María Teresa asintió sonriente y con la mano me dijo adiós. Ésa fue la última visión que tuve de ella aquella noche, antes de alejarme precipitadamente por el pasillo en pos de la escalera que me llevaría al desván. Mientras no dejaba de darle vueltas en mi mente a la locura de mi amiga, pues sólo así podía explicarme su actitud y su despreocupación como madre, alcancé de nuevo la buhardilla y, rauda, crucé la puerta secreta. Al otro lado me aguardaban mis hombres, que me conminaron a asegurar nuestra huida cerrando dicha puerta desde nuestro lado con el travesaño de hierro. No quise hacerlo, bien pudiera ser que en el último momento María Teresa cambiara de opinión y utilizara la vía de escape que yo le había indicado. Si cerraba la puerta, tal vez estaría condenándolas tanto a ella como a su hija, y no quería por nada del mundo tener ese peso en mi conciencia.
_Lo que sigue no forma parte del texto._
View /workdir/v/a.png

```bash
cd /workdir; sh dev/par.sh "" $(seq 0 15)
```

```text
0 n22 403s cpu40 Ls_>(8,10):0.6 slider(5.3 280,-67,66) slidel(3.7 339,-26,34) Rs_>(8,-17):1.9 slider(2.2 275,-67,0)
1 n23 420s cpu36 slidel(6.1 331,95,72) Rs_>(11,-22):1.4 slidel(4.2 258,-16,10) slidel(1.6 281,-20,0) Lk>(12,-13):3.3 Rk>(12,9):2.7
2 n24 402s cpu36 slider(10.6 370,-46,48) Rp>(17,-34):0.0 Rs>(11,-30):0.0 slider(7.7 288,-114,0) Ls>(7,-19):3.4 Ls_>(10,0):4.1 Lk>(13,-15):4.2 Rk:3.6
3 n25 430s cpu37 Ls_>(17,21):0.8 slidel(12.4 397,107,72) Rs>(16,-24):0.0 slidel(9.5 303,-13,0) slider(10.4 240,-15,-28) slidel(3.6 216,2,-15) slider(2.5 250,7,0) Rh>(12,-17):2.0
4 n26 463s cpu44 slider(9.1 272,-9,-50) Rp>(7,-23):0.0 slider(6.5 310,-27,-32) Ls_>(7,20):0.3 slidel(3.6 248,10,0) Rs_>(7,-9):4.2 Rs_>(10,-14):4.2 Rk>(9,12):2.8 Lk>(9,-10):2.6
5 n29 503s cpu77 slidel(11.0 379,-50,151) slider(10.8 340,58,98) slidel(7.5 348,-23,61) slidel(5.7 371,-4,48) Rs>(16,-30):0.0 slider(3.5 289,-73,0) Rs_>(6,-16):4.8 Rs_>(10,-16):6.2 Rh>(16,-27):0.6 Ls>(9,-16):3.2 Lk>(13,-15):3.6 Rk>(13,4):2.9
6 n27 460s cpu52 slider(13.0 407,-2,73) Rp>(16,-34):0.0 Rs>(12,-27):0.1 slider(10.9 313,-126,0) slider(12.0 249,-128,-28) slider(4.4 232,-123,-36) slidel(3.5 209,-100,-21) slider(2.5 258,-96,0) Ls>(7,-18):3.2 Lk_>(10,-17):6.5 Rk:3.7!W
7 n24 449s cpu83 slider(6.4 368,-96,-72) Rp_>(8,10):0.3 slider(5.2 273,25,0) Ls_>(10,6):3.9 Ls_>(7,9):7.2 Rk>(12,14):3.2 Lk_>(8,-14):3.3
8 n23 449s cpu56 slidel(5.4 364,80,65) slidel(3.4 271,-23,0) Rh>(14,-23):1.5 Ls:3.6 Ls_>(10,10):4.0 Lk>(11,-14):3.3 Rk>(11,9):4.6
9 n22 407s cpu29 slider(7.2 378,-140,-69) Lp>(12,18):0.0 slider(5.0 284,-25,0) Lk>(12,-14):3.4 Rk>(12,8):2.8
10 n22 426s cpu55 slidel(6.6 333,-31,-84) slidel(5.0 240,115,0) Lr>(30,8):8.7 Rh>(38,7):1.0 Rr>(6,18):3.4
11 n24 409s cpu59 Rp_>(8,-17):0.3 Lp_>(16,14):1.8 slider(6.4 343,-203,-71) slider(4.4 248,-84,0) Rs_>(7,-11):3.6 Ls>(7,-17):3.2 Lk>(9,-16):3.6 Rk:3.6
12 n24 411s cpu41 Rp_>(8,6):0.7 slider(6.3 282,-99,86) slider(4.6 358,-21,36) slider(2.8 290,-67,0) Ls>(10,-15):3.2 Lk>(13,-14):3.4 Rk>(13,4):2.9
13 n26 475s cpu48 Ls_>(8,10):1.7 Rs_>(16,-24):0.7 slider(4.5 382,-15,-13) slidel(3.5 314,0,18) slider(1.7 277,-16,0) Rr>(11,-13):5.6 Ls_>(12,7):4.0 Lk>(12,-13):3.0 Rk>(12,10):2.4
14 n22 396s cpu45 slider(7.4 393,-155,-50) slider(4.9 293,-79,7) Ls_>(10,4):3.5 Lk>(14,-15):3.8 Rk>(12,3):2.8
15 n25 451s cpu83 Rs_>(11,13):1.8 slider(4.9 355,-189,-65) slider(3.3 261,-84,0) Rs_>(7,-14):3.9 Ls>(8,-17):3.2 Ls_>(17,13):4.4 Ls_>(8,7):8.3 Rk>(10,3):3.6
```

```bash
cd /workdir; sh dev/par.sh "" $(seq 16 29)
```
Mis acompañantes insistían: asegurar ese travesaño era un modo de garantizar nuestra huida sin posibles persecuciones. Finalmente, cedí al recordar que, tan sólo unos minutos antes, la propia María Teresa había rechazado mi ofrecimiento de ayuda y, en el momento de nuestra despedida, no parecía dispuesta a cambiar de idea. De modo que pasé el pestillo, cruzamos a la carrera la casa, llegamos en un suspiro a las cuadras, recuperamos nuestras monturas y, menos de un minuto después, ya estábamos atravesando al galope la verja del jardín que daba a la calle del Reino. En la distancia ya se divisaban las primeras antorchas que iluminaban el paso de aquella lúgubre procesión de silenciosas almas que venían dispuestas a terminar con el valido. Sigilosamente iban surgiendo de entre las sombras, las callejas y las alcantarillas para seguir a quien les marcaba el paso y la dirección exacta. Por mucho que fuese disfrazado, no me costó reconocer al joven conde de Montijo. Examiné a todos los que le seguían y concluí que muy probablemente él podría ser el único capaz de encontrar a Godoy sin equivocarse. Le saludé con una leve inclinación de cabeza a la cual respondió de igual modo, con sus ojos brillantes de pasión y expectación. Yo, tirando de la rienda derecha, me aparté para dejarle pasar.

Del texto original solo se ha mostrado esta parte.